Saturday, May 19, 2007

Matewan Massacre

Mother Jones Broadside Thanks to the West Virginia Department of Culture and History for this: " On This Day in West Virginia History, May 19, 1920, a gun battle in Matewan between Baldwin-Felts detectives and armed miners resulted in the deaths of ten persons." They have several informative links, including Matewan Massacre and Mother Jones' broadside.

The spring of 1920 was a troubled time in the West Virginia coalfields. A nationwide coal strike settled during the winter had won unionized miners a 27 percent wage increase. Unfortunately, the settlement didn't help most miners in southern West Virginia, the largest non-unionized coal region in the country. When the United Mine Workers (UMW) stepped up its campaign to organize Logan, Mingo, and McDowell counties, coal operators retaliated by hiring private detectives to quash all union activity. Miners who joined the UMW were fired and thrown out of their company-owned houses.

Despite the risks, thousands defied the coal operators and joined the UMW. Tensions between the two sides exploded into violence on May 19, when 13 Baldwin-Felts detectives arrived in Matewan to evict union miners from houses owned by the Stone Mountain Coal Company. Matewan chief of police Sid Hatfield intervened on behalf of the evicted families. A native of the Tug River Valley, Sid Hatfield supported the miners' attempts to organize. He was also known throughout Mingo County as a man who was not afraid of a fight.

After carrying out several evictions, the detectives ate dinner at the Urias Hotel then walked to the depot to catch the five o'clock train back to Bluefield, Virginia. They were intercepted by Hatfield, who claimed to have arrest warrants from the county sheriff. Detective Albert Felts produced a warrant for Hatfield's arrest, which Matewan mayor C. C. Testerman claimed to be a fake. The detectives didn't know they had been surrounded by armed miners, who watched intently from windows and doorways along Mate Street and, while Felts, Hatfield, and Testerman, faced off, a shot rang out. The ensuing gun battle left 7 detectives and 4 townspeople dead, including Felts and Testerman.

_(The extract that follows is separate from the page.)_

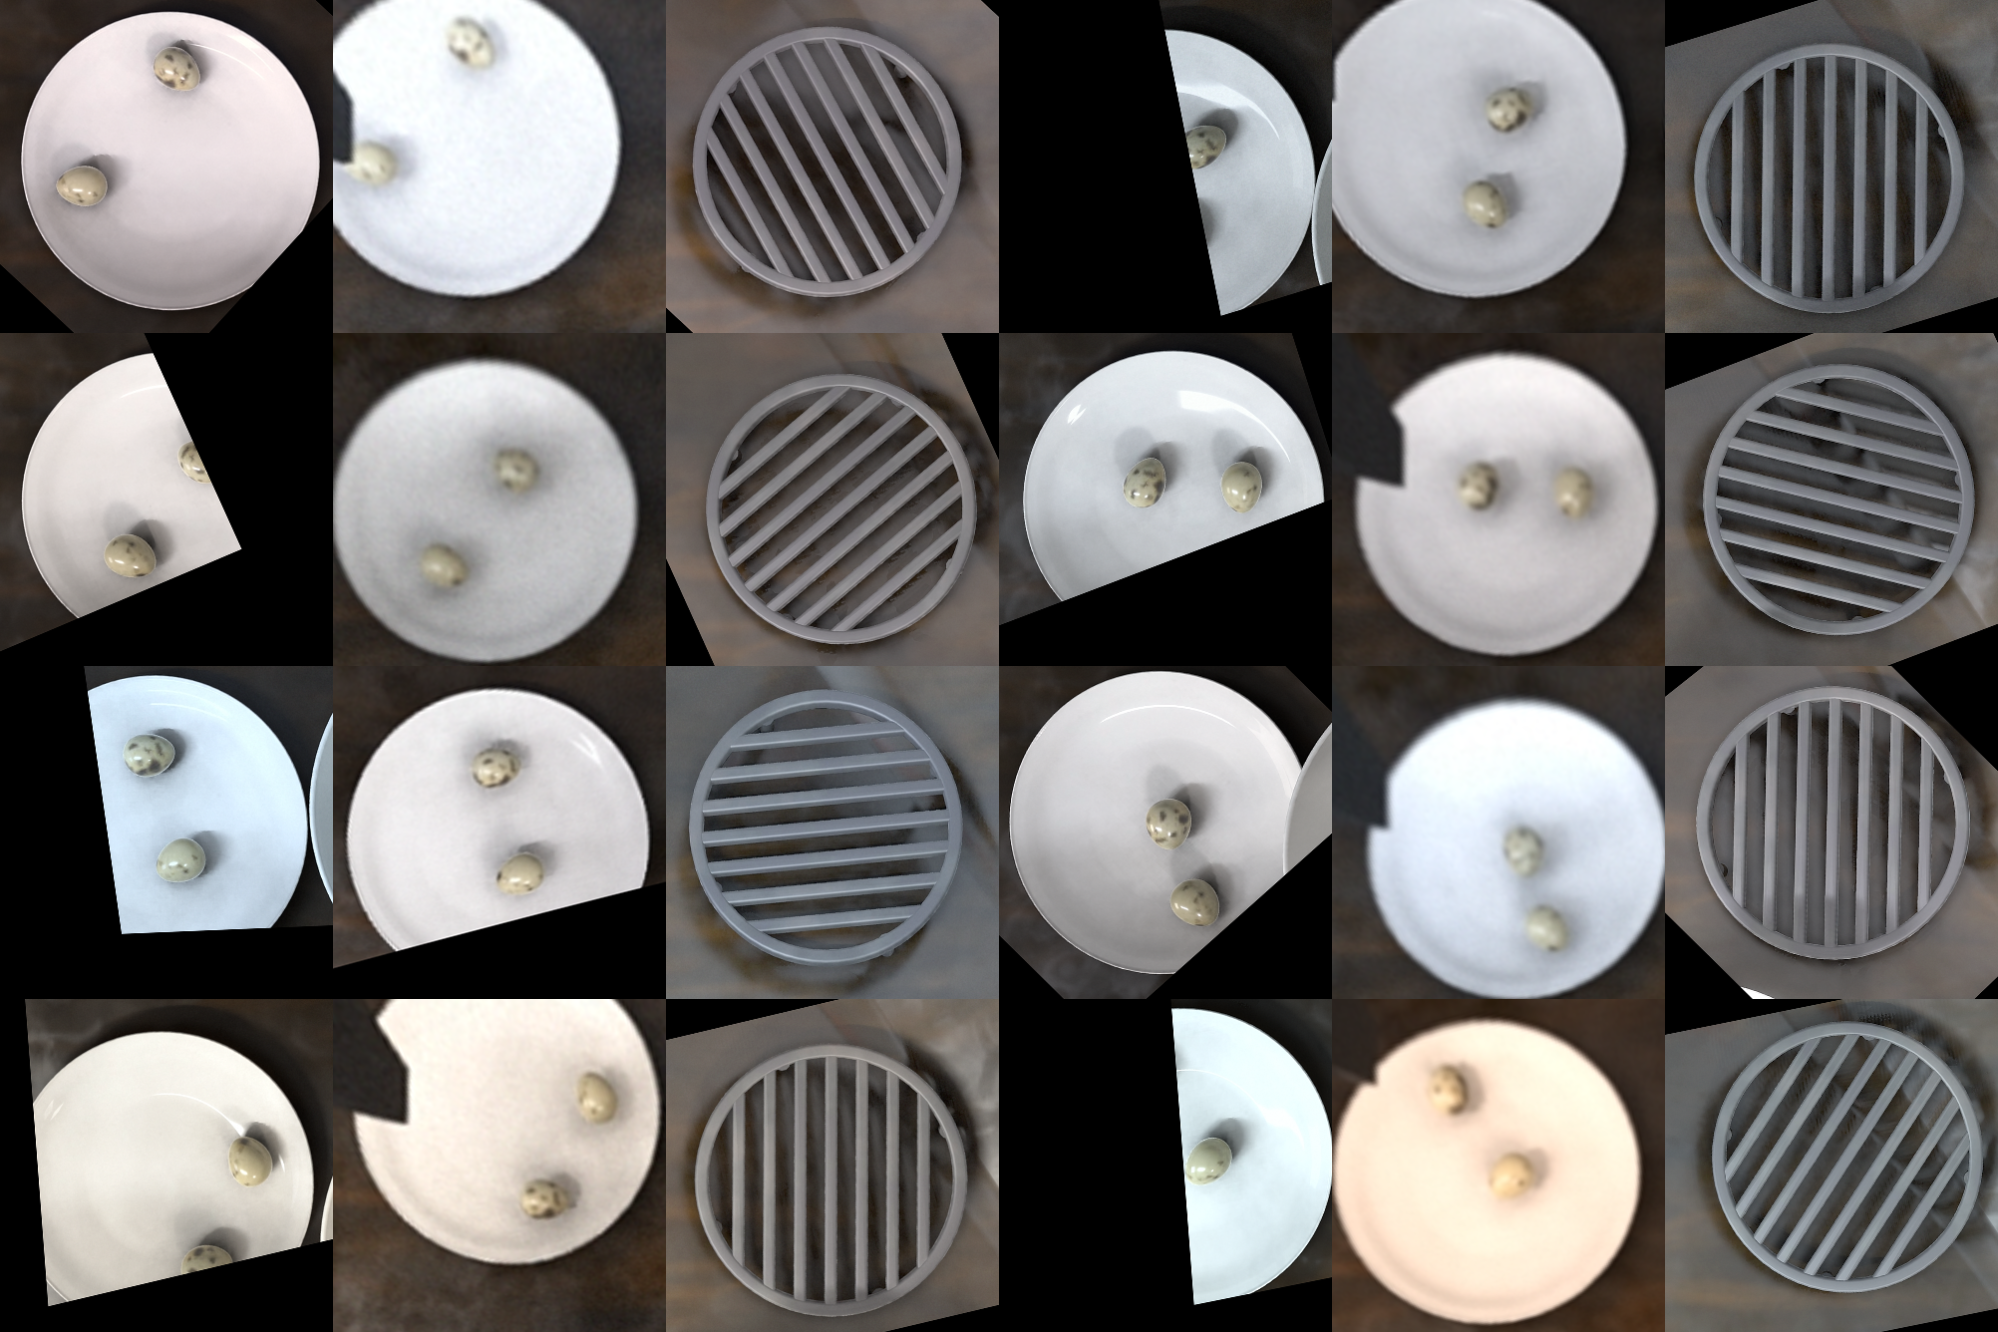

Hatfield became a local hero and was eventually acquitted of murder charges for his part in the "Matewan Massacre." But in the summer of 1921, Hatfield and an associate, Ed Chambers, were shot dead by Baldwin-Felts detectives on the steps of the McDowell County Courthouse, where they were to stand trial for a shooting in a nearby coal camp. Their murders galvanized thousands of union miners, who planned to march on Logan County. The march ended with the Battle of Blair Mountain, in which state and federal troops defeated the miners and halted the UMW's campaign in southern West Virginia. Most of the southern coalfields remained non-union until 1933.